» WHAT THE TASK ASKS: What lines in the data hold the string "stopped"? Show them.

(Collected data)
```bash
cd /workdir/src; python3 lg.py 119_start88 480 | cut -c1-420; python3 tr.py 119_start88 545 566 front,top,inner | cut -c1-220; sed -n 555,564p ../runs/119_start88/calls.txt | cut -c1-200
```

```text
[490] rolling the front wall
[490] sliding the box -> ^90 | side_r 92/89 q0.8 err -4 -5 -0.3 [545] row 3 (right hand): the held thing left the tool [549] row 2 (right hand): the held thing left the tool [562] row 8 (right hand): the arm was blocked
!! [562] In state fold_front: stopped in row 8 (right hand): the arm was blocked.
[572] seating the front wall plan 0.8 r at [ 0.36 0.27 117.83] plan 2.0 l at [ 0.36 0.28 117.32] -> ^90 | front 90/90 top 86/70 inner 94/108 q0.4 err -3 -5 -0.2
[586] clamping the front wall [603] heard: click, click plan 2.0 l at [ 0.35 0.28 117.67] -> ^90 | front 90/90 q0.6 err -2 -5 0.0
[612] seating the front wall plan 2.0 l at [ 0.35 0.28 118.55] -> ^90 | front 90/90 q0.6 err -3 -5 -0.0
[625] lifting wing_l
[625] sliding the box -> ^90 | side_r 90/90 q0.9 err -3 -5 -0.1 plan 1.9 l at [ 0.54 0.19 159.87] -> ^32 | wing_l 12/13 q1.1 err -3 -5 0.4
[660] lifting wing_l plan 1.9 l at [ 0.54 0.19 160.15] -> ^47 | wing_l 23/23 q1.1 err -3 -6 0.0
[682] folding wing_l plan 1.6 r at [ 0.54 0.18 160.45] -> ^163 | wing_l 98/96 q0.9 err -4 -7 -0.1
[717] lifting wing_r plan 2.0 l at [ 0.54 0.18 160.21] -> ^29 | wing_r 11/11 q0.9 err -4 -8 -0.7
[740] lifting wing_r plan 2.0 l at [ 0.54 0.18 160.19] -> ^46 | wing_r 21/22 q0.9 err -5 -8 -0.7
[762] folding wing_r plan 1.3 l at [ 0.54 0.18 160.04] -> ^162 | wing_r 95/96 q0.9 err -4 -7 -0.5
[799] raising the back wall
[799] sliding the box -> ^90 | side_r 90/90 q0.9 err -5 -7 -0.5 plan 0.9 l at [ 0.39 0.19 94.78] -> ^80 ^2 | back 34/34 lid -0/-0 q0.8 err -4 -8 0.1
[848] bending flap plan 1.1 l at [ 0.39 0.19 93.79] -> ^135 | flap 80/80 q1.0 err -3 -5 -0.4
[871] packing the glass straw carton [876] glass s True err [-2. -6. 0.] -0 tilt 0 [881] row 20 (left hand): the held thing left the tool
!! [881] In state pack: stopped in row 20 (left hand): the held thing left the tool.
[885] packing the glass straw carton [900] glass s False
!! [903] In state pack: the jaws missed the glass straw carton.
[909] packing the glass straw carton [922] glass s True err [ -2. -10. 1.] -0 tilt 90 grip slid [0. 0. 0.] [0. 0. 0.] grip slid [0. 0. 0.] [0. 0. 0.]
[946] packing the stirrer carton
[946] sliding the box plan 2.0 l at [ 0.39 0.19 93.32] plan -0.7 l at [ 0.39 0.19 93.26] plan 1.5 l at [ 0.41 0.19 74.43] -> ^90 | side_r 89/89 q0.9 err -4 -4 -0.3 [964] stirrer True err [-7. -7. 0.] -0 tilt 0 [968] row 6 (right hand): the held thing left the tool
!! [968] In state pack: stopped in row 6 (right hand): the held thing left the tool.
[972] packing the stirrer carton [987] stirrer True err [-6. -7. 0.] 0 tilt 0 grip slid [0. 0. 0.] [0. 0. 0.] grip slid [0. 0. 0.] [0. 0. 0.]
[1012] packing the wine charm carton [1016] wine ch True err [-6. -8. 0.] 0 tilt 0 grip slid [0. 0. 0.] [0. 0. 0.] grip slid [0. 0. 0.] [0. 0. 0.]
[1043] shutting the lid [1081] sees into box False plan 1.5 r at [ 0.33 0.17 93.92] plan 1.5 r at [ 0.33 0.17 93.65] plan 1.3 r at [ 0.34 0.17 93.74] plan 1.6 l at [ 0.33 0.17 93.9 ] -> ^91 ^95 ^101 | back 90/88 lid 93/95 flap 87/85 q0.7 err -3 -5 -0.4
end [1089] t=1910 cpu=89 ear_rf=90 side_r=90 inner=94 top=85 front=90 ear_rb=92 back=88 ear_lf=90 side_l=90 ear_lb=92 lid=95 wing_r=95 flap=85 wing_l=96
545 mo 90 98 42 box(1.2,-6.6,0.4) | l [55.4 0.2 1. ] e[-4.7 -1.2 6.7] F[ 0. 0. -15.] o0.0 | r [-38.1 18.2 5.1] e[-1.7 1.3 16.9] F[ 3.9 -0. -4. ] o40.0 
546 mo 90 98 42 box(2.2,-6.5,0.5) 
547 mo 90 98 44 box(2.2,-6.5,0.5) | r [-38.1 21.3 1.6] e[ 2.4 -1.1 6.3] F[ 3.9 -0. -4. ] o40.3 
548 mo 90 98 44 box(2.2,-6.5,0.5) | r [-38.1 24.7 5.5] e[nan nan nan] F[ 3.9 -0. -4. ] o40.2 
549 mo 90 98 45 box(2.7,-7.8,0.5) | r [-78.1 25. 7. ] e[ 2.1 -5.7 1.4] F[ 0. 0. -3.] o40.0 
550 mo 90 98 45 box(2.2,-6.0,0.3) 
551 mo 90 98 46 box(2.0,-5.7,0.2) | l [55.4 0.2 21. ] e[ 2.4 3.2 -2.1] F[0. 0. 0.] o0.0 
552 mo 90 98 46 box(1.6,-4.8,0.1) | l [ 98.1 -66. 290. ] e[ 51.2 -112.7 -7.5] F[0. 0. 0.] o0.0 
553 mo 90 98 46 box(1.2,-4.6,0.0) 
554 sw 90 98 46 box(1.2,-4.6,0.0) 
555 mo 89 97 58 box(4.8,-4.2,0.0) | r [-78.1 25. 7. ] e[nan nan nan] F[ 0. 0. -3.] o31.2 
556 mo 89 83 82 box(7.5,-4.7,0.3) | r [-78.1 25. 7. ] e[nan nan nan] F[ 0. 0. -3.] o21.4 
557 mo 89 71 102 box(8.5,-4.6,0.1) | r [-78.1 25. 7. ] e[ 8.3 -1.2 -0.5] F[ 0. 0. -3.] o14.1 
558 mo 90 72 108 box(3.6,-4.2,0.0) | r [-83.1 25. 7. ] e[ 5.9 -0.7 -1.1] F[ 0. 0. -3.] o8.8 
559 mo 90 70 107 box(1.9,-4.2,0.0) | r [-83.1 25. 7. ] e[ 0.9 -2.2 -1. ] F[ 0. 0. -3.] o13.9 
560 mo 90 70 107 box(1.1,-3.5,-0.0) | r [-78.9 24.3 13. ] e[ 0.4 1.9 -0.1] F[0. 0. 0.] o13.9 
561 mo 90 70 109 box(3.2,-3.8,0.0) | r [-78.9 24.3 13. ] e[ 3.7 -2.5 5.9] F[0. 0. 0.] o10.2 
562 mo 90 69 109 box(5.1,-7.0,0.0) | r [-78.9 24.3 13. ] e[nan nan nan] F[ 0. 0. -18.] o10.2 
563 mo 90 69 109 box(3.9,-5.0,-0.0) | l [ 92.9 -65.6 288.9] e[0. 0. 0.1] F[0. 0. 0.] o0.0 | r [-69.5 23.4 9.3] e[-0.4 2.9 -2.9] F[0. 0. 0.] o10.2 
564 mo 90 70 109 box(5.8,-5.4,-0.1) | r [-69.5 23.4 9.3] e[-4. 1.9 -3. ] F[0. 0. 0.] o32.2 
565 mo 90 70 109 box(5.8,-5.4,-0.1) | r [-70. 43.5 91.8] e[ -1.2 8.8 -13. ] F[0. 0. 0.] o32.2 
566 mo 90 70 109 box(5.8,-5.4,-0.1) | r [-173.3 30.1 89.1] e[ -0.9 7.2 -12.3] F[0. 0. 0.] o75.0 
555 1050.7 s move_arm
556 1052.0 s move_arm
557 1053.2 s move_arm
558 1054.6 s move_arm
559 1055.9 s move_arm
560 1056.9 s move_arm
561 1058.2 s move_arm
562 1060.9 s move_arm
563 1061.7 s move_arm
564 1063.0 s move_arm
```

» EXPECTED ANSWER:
!! [562] In state fold_front: stopped in row 8 (right hand): the arm was blocked.
!! [881] In state pack: stopped in row 20 (left hand): the held thing left the tool.
!! [968] In state pack: stopped in row 6 (right hand): the held thing left the tool.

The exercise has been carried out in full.